Différentes enquêtes internationales démontrent que l’école française est la championne des inégalités qui persistent jusqu’à l’entrée dans le monde du travail.

 

L’accès à l’égalité́ réelle des élèves et des citoyenNEs ne peut se faire sans la mise en place d’une équité́ réelle des moyens pour l’obtenir. En effet, chaque citoyen est dans une situation unique et suivant chaque situation les besoins sont différents en moyen et en coût.

Nous défendons fermement l’idée d’un accès égal à la réussite scolaire pour tous les enfants de la Nation, notamment avec l’inclusion en école ordinaire des enfants handicapés.

 

Nous proposons d’augmenter les effectifs d’adultes dans les établissements scolaires.

Nous voulons également que la culture pénètre dans les quartiers dits difficiles et les zones rurales.

Il faudra acquérir de hautes formations et continuer à apprendre tout au long de sa vie. Les tests PISA, ont montré que le niveau des écoliers français était inférieur à la moyenne de celui des pays de l’OCDE. Le système éducatif ne fonctionne pas bien : 150 000 élèves par an quittent le système scolaire sans diplôme.

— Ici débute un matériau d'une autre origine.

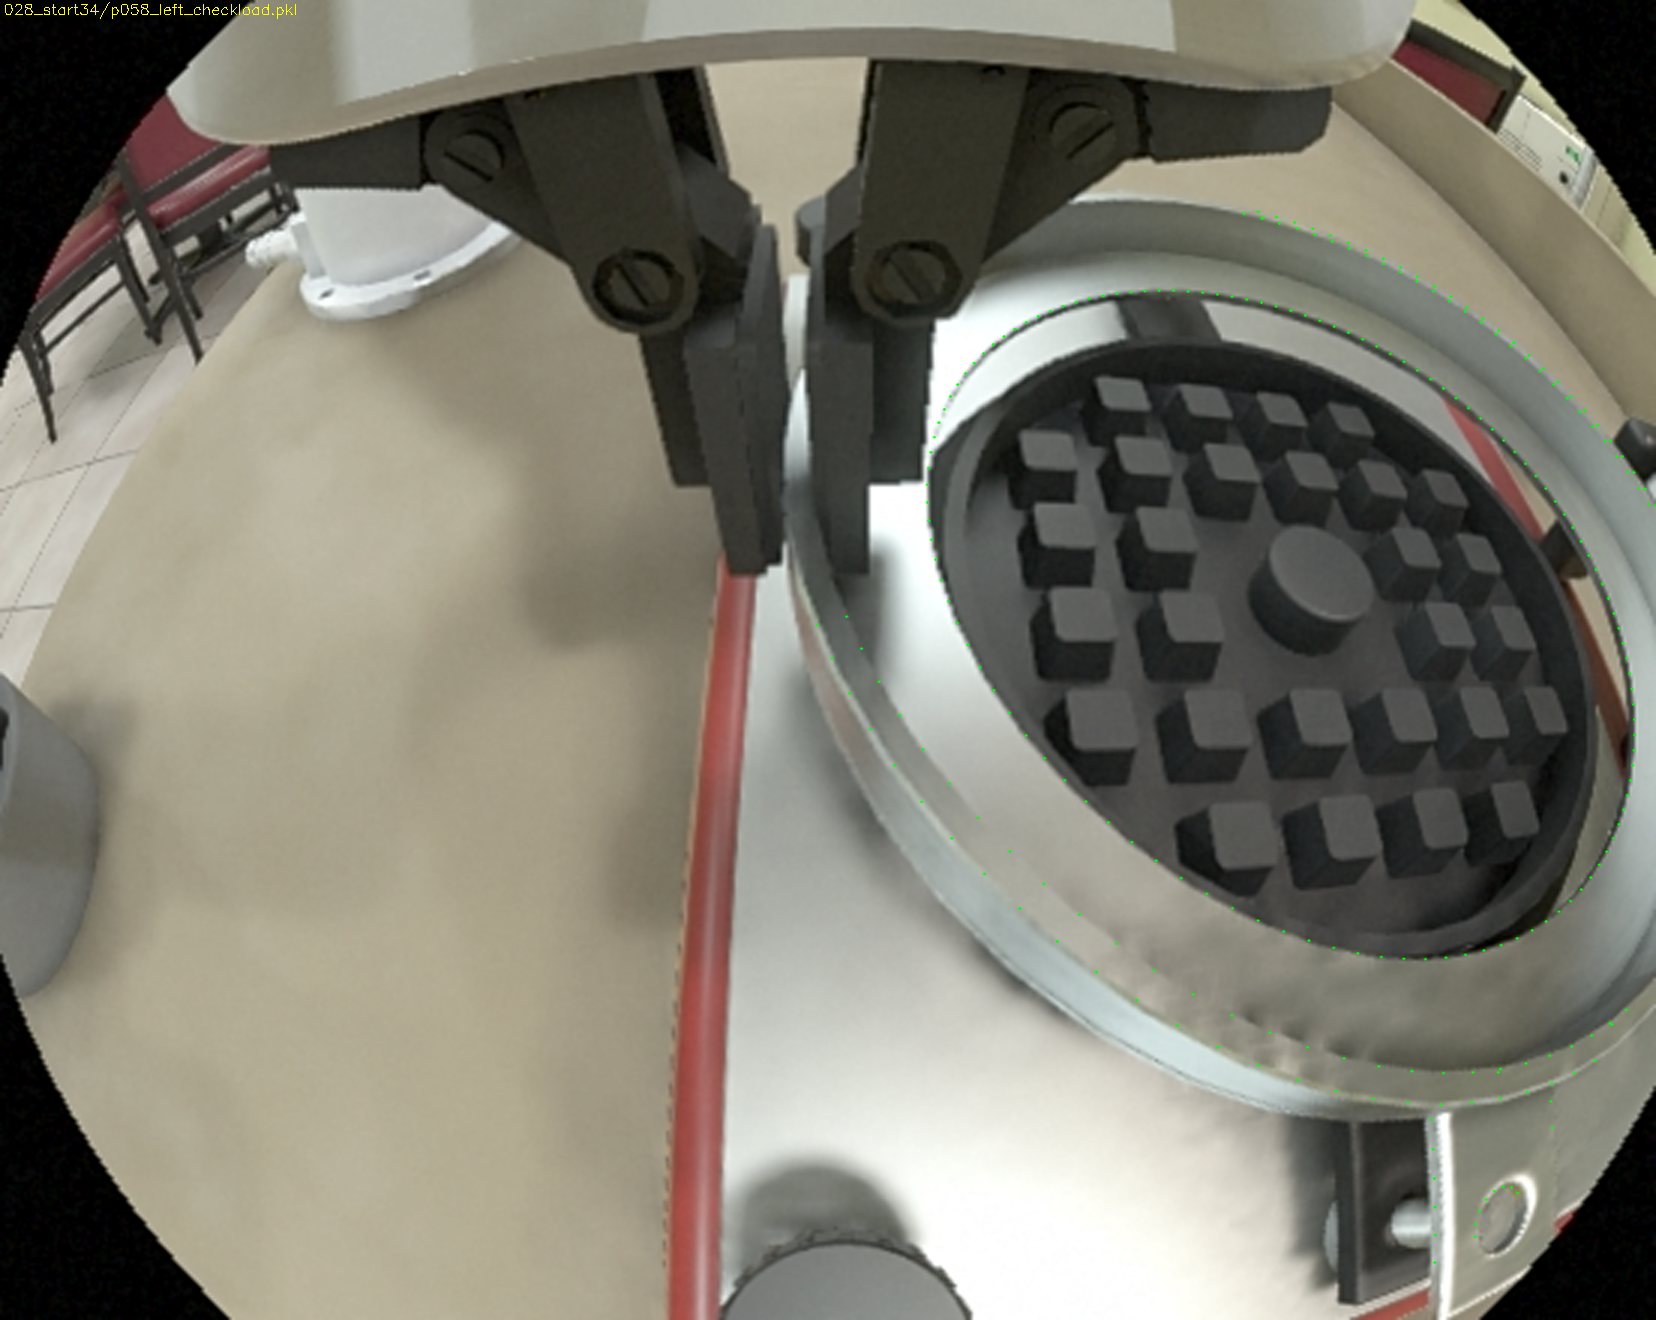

Lors de la période de confinement que nous avons vécu, nous avons constaté que plus de 10% des enfants avaient été « perdus » par l’Education Nationale parce qu’ils ne disposaient pas des outils nécessaires pour pouvoir suivre les cours dispensés par les professeurs faute de matériel c’est pourquoi il va falloir multiplier  des écoles de la 2ème chance qui concourent  à offrir un rattrapage scolaire salutaire.

 

 

 

Lutter contre la pauvreté

En 2018, la précarité se généralise, la peur de l’avenir pour soi ou pour ses enfants touche des couches de plus en plus larges de la population. Nous  ne devons pas accepter ces situations, nous ne devons pas considérer qu’elles sont sans issue. Il faut favoriser toutes les initiatives permettant de ne plus penser la pauvreté comme une fatalité.

Plus de 9.3 millions de Français sont pauvres, plus de 14% de la population française vit sous le seuil de pauvreté.

La période de confinement que nous connaissons a accru ces inégalités.

Nous l’avons constaté en particulier pour les logements.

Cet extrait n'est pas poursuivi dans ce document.